Sustainable Development Work: Governance, Finance
and Public-Private Cooperation
Secretary Colin L. Powell
Remarks at State Department Conference, Meridian International Center
July 12, 2002
Well, thank you very much, Paula, for that warm introduction, and let me also take this opportunity to thank you as well for the superb leadership that you have been giving to this effort, especially as we prepare for next month's World Summit on Sustainable Development in Johannesburg.
And I'm very pleased to follow my dear friend and fellow Vietnam vet Chuck Hagel. We are members of a mutual admiration society, and he does an absolutely great job up in the Senate on these kinds of issues. He is as committed as anyone in our Congress to trying to do everything we can to help people in need and to push the whole concept of development for all the peoples of the world.
I would like to welcome all the participants who are here today, from the NGO community, the business community, international financial institutions, partner governments and the United States Government as well, and especially the ambassadors who are here representing their countries. And I hope, although I don't see her, that my dear friend and colleague from South Africa, Foreign Minister Zuma, may be somewhere in the audience. And if she is not here at the moment, I'll be seeing her later this afternoon in my office so we can continue our discussion on the run-up to the World Summit on Sustainable Development in South Africa.

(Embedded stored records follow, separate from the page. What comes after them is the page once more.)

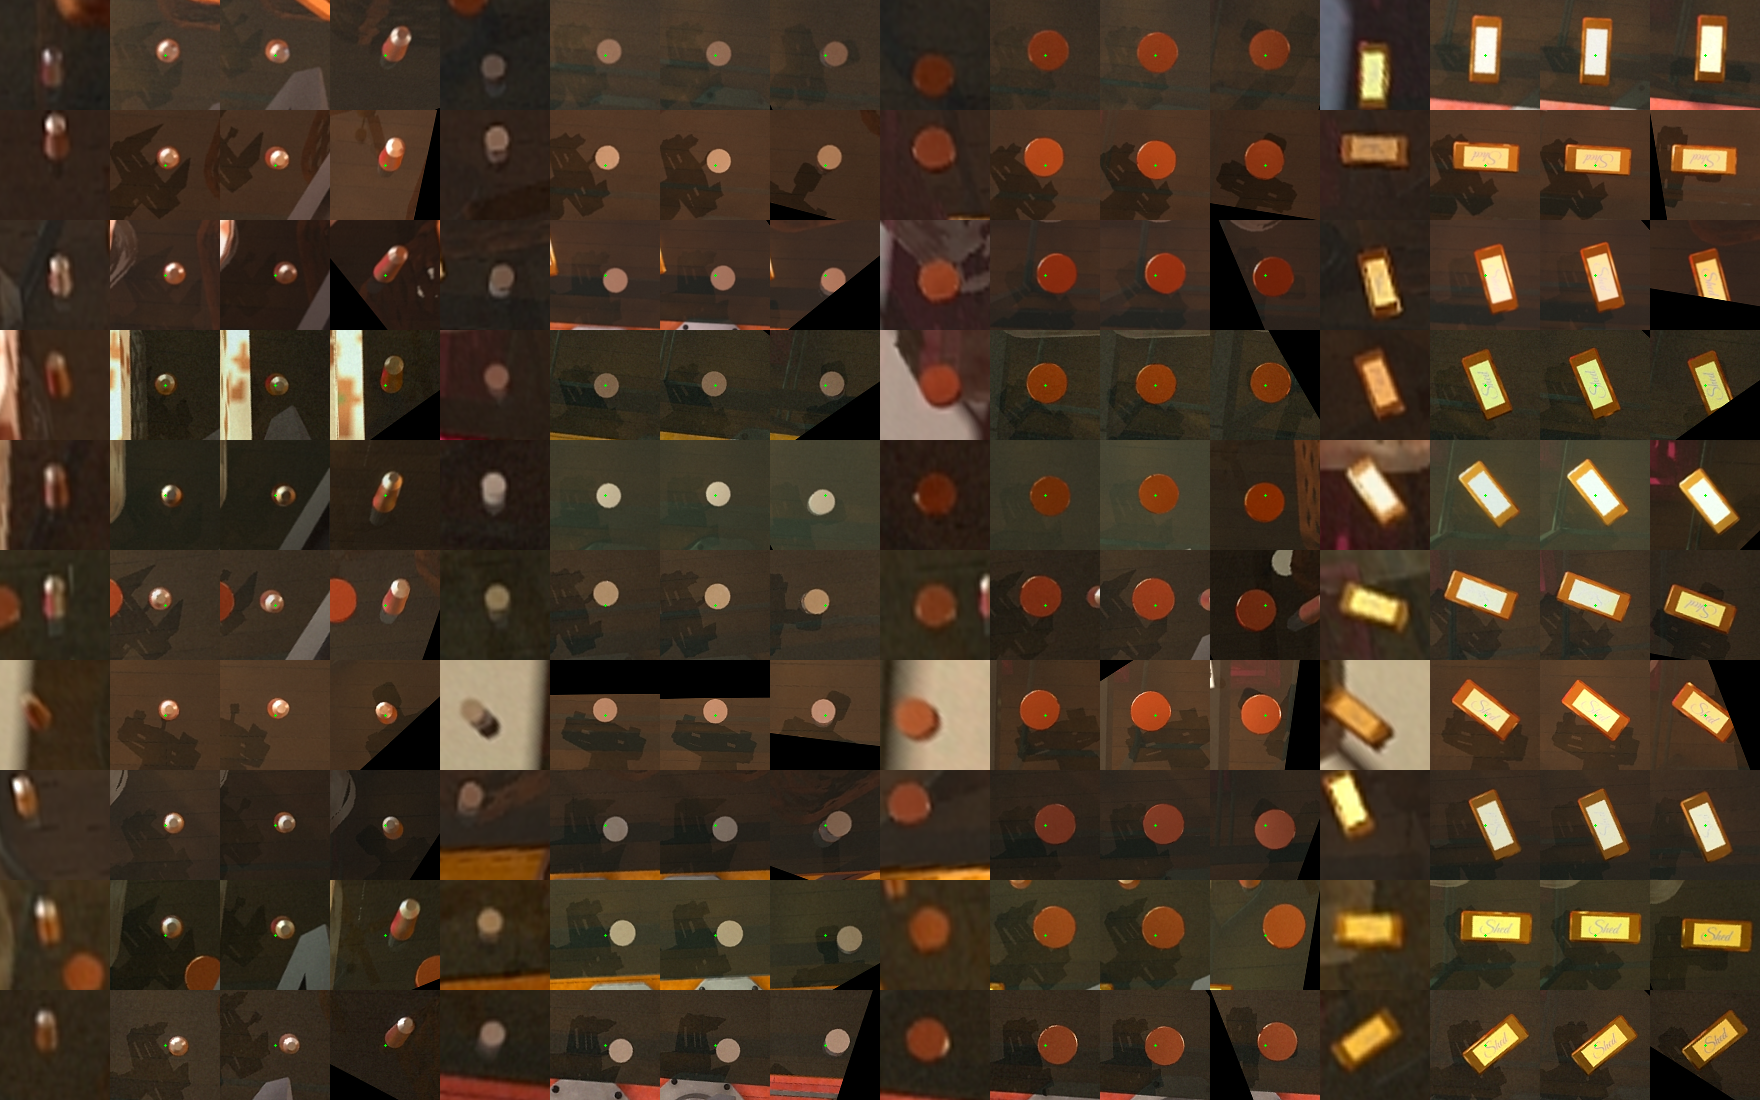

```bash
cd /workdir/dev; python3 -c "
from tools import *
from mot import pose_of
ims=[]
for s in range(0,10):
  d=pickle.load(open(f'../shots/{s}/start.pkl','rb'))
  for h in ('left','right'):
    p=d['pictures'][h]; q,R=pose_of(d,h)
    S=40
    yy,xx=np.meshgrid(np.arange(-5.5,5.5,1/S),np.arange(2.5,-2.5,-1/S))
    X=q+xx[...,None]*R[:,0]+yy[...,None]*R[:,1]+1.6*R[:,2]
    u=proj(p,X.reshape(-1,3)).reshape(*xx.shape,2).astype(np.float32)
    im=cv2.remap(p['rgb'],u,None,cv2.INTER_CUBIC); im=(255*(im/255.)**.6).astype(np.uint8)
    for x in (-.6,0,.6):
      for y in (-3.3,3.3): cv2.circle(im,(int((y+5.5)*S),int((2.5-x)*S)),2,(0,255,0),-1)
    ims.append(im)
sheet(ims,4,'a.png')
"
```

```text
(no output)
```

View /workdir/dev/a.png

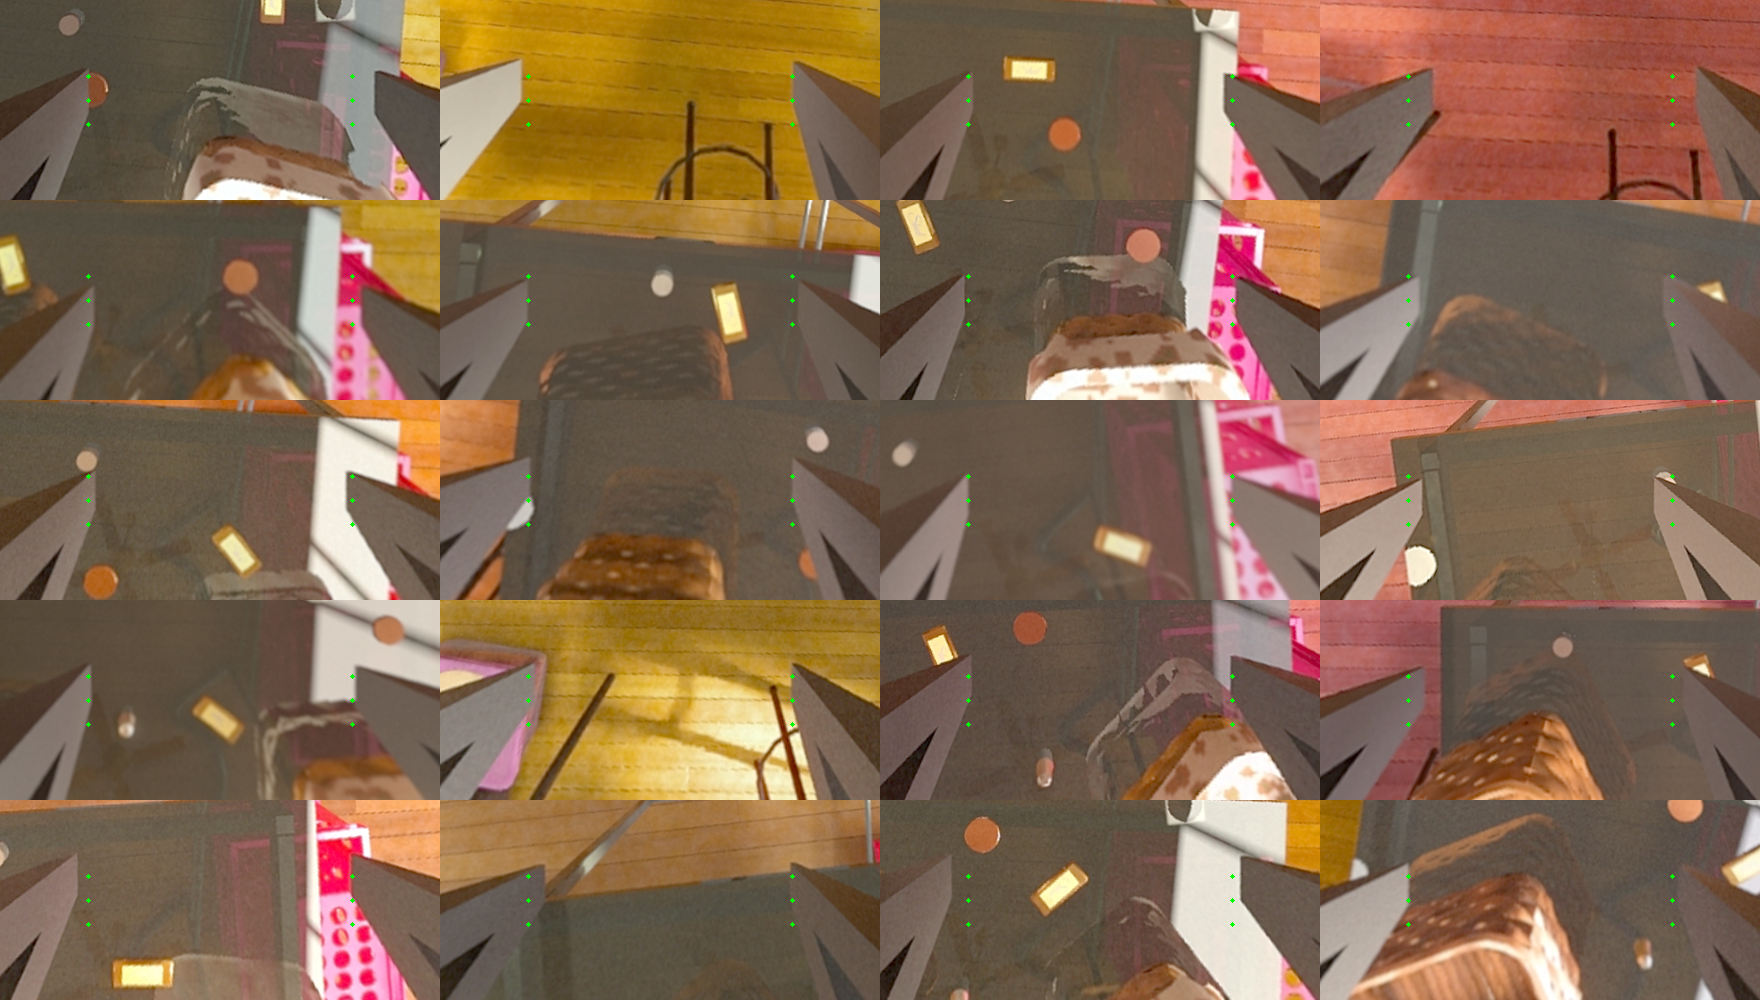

We are very pleased to be working closely with South Africa in the run-up to the summit. For example, we are providing funding to South Africa for the Enviro-Law Conference, and we are co-sponsoring the Summit Institute for Sustainable Development. And we look forward to working even more closely with Minister Zuma and all of her colleagues in South Africa as we get closer to the summit.
I thank Paula for making reference to the fact that this is an important issue for me and for President Bush and for all of us in the Bush Administration. I come to it from a perspective of having been a soldier for many, many years, and in that capacity traveling to many places in the world, fighting in wars where people were suffering, seeing suffering in its many forms. And then after leaving the military, I spent part of my life working with young people who were in need, young people here in the United States, young people who need sustainable development just a few blocks from here. And as rich as we are, as powerful as we are as a nation, we still have pockets of poverty, pockets of people who are living in despair and wondering whether or not their nation cares about them. We have to deal with that.
But in the course of doing that, it brought home to me that these same conditions are even more prevalent around the world, and I have seen it in so many different ways and so many manifestations. And now for the last 18 months as Secretary of State, I have once again not only seen this in my travels around the world, but now I'm in a position to work on it in a more direct and aggressive way. And I want to assure you that I and my colleagues in the Department of State will work hard with our other colleagues in government to do everything we can -- as an administration, as a government, as a nation, and as a people -- to help those in need around the world.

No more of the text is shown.